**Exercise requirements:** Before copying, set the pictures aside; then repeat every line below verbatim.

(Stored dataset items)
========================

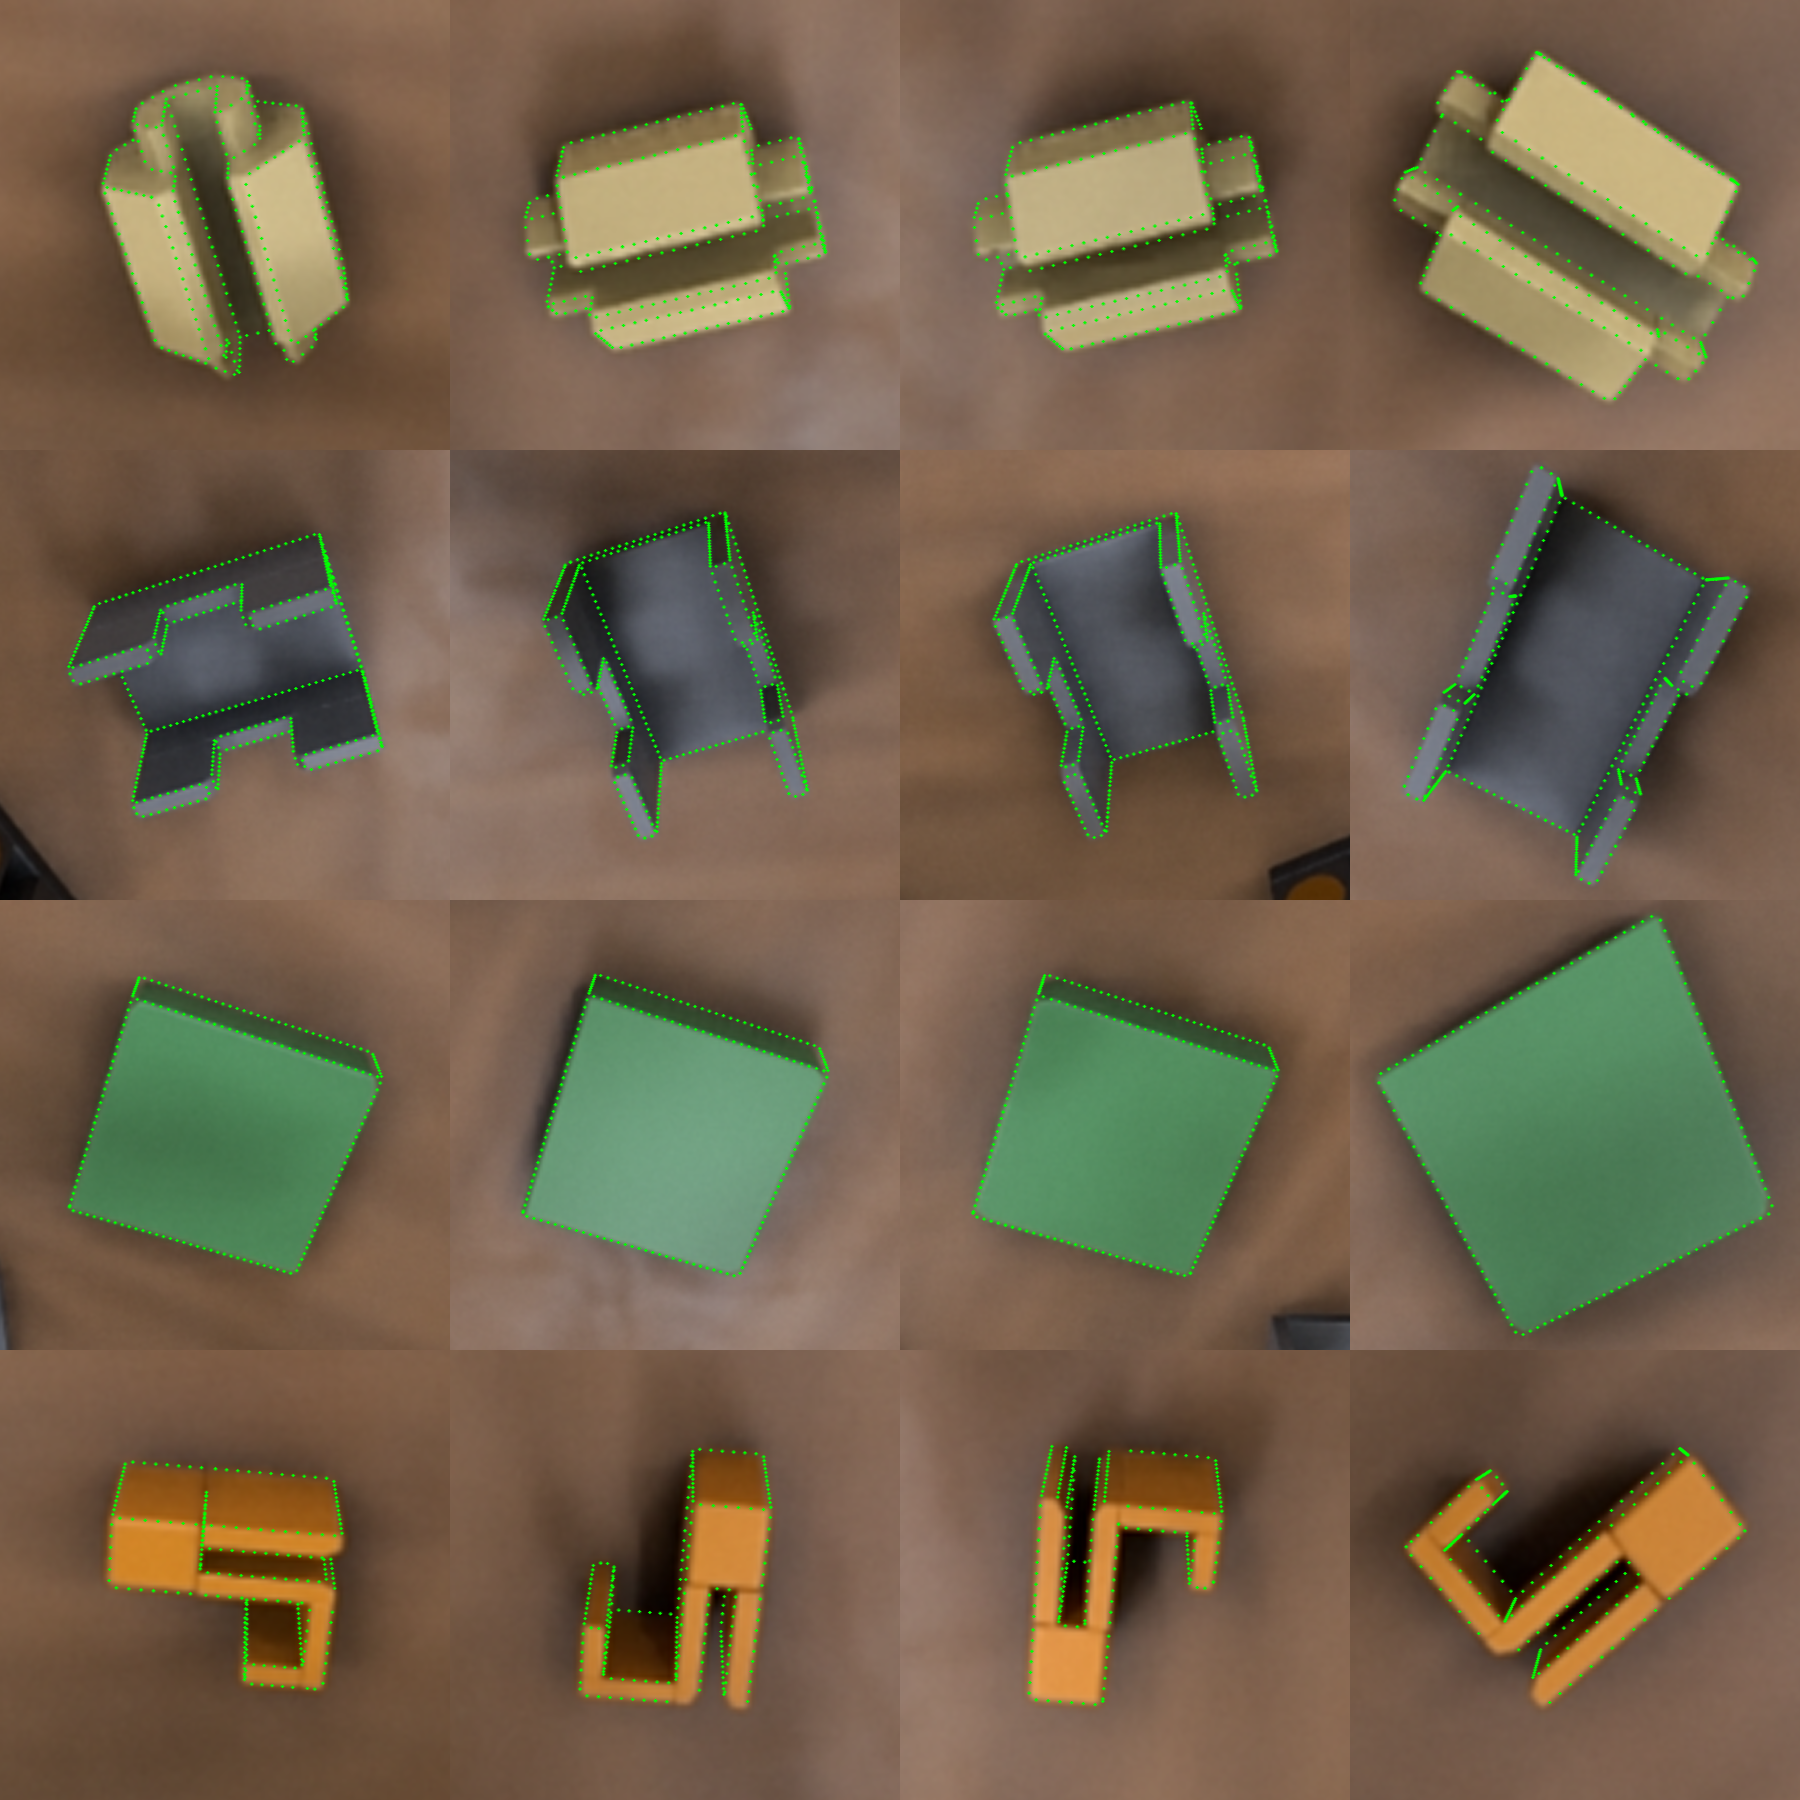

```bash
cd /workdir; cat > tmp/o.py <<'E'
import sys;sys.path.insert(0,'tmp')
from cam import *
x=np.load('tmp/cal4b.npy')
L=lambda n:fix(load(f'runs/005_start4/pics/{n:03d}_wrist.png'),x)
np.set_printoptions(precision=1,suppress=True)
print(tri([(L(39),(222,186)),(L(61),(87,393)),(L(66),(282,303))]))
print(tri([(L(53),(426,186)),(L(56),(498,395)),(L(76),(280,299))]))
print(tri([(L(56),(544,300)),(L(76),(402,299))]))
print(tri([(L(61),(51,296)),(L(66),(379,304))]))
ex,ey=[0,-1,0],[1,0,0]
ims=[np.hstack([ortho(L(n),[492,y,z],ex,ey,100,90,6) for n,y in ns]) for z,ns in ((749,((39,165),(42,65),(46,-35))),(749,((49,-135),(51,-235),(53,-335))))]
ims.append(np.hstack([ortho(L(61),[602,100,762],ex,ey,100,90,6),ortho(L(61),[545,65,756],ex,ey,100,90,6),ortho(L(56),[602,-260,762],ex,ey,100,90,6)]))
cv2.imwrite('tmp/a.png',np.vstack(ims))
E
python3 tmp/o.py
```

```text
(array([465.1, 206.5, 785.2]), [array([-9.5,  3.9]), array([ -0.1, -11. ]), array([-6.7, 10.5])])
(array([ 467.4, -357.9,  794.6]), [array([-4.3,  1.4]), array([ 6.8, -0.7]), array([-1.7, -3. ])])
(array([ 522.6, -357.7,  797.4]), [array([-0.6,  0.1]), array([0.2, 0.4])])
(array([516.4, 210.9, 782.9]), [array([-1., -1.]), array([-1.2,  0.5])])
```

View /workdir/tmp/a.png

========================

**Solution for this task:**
```bash
cd /workdir; cat > tmp/o.py <<'E'
import sys;sys.path.insert(0,'tmp')
from cam import *
x=np.load('tmp/cal4b.npy')
L=lambda n:fix(load(f'runs/005_start4/pics/{n:03d}_wrist.png'),x)
np.set_printoptions(precision=1,suppress=True)
print(tri([(L(39),(222,186)),(L(61),(87,393)),(L(66),(282,303))]))
print(tri([(L(53),(426,186)),(L(56),(498,395)),(L(76),(280,299))]))
print(tri([(L(56),(544,300)),(L(76),(402,299))]))
print(tri([(L(61),(51,296)),(L(66),(379,304))]))
ex,ey=[0,-1,0],[1,0,0]
ims=[np.hstack([ortho(L(n),[492,y,z],ex,ey,100,90,6) for n,y in ns]) for z,ns in ((749,((39,165),(42,65),(46,-35))),(749,((49,-135),(51,-235),(53,-335))))]
ims.append(np.hstack([ortho(L(61),[602,100,762],ex,ey,100,90,6),ortho(L(61),[545,65,756],ex,ey,100,90,6),ortho(L(56),[602,-260,762],ex,ey,100,90,6)]))
cv2.imwrite('tmp/a.png',np.vstack(ims))
E
python3 tmp/o.py
```

```text
(array([465.1, 206.5, 785.2]), [array([-9.5,  3.9]), array([ -0.1, -11. ]), array([-6.7, 10.5])])
(array([ 467.4, -357.9,  794.6]), [array([-4.3,  1.4]), array([ 6.8, -0.7]), array([-1.7, -3. ])])
(array([ 522.6, -357.7,  797.4]), [array([-0.6,  0.1]), array([0.2, 0.4])])
(array([516.4, 210.9, 782.9]), [array([-1., -1.]), array([-1.2,  0.5])])
```

View /workdir/tmp/a.png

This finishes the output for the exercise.